SINGAPORE: To meet pent-up demand from the country’s post-pandemic reopening, the Singapore Business Federation (SBF) is hoping the government will ease foreign worker measures to provide “immediate” relief for businesses starved of labour, especially small and medium enterprises.
This comes as more than half of front-line workers here say their workload has piled up, contributing to almost a third of them thinking about quitting several times a month.
These figures from experience management firm Qualtrics were collected from 194 respondents in Singapore from July to September 2022.
Responding to queries on the Qualtrics data, SBF executive director for advocacy and policy Albert Tsui said: “This is a critical time for businesses to be agile in capturing business opportunities and staying ahead of global competition, without being held back by cost and manpower pressures.”

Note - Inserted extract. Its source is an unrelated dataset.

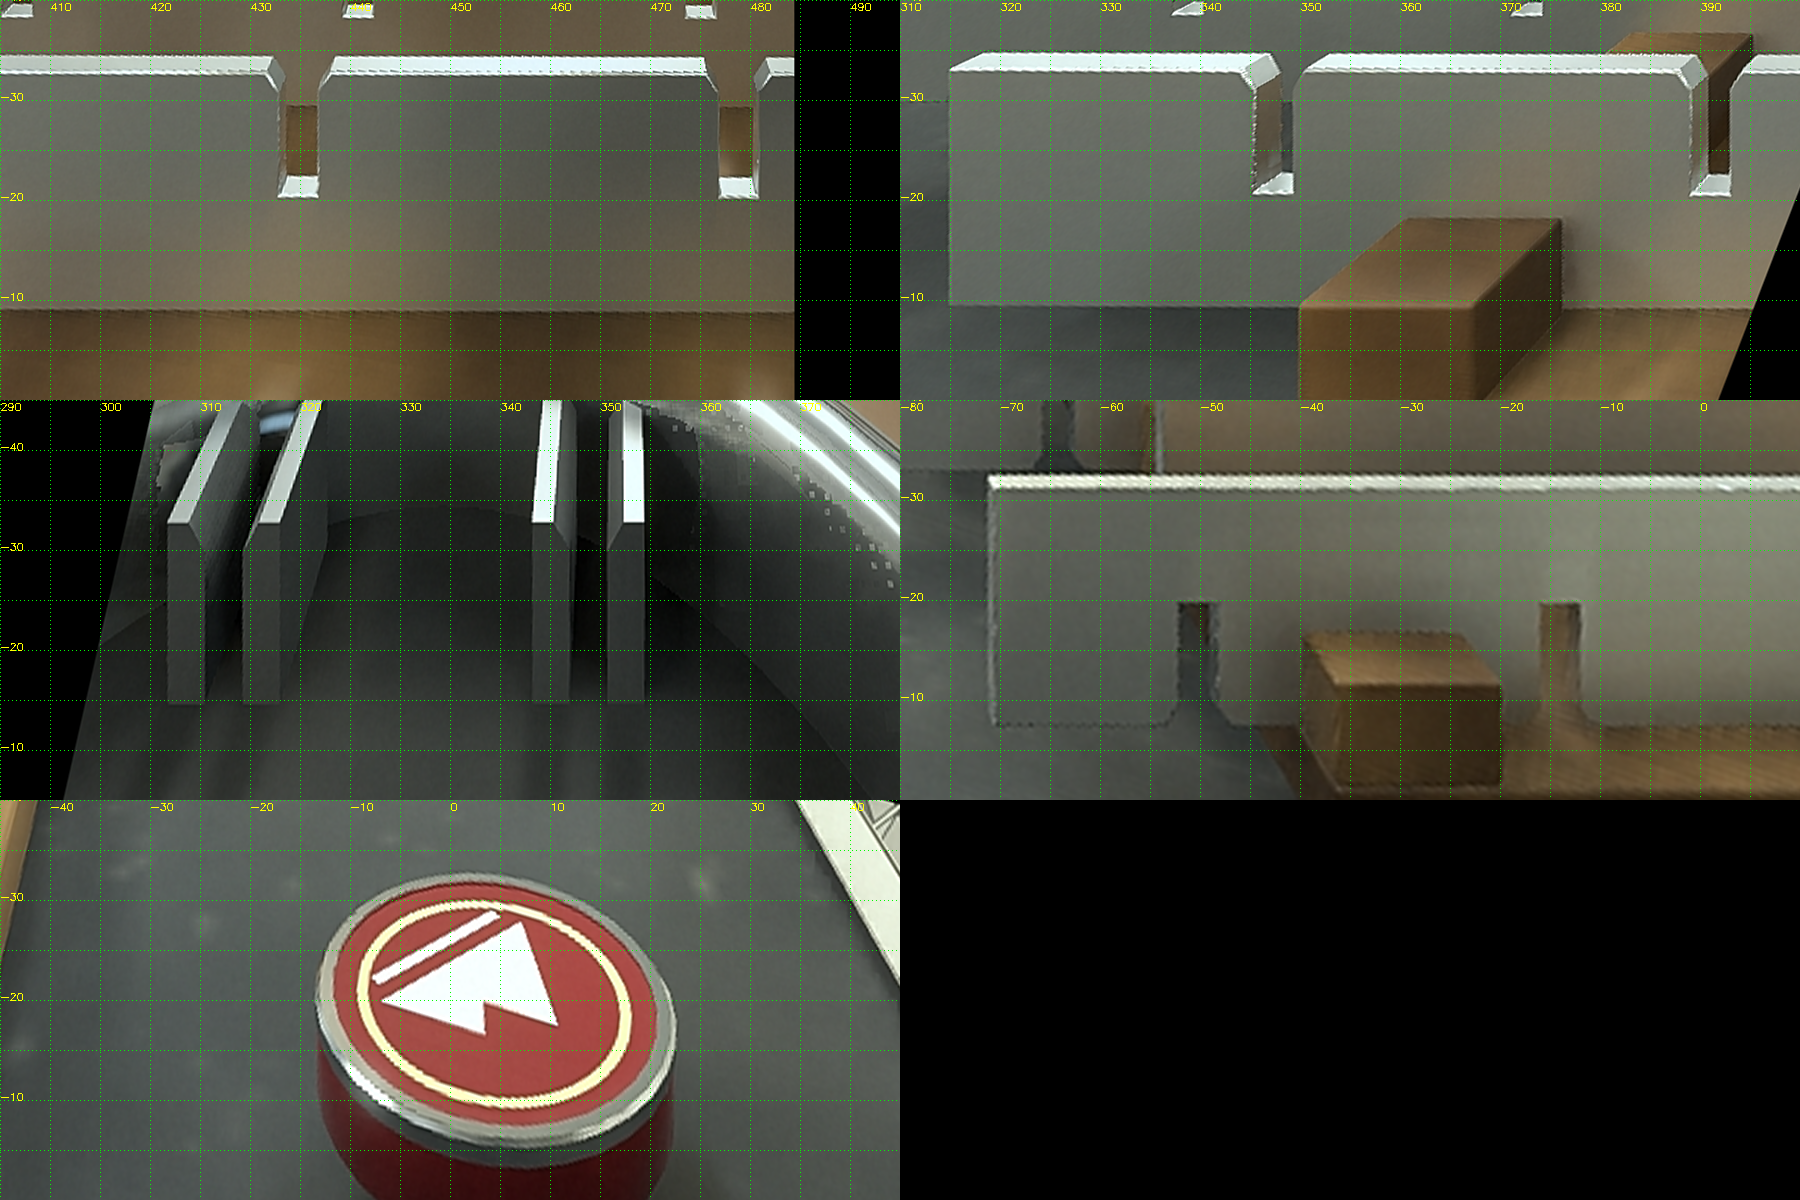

Data from the federation, which represents 28,000 companies and trade chambers, shows that 79% of firms say wage costs are their biggest cost challenge, in contrast to 52% citing logistics and 45%, utilities, Tsui added.
The government uses a quota and levy system to regulate the size of the foreign workforce in Singapore.
SBF hopes policymakers would pause the raising of foreign worker levy rates for a few years, remove age-differentiated S Pass salaries, and expand interim measures to allow for more foreign worker housing.
This comes as minimal qualifying salaries and levy for some categories of work passes will be increased from September.
Levy for a basic-skilled worker in the service sector could range from US$450 to US$800 (RM1,982 to RM3,523) a month, with the range progressing with firms that employ a higher ratio of foreigners – up to 35% of its workforce.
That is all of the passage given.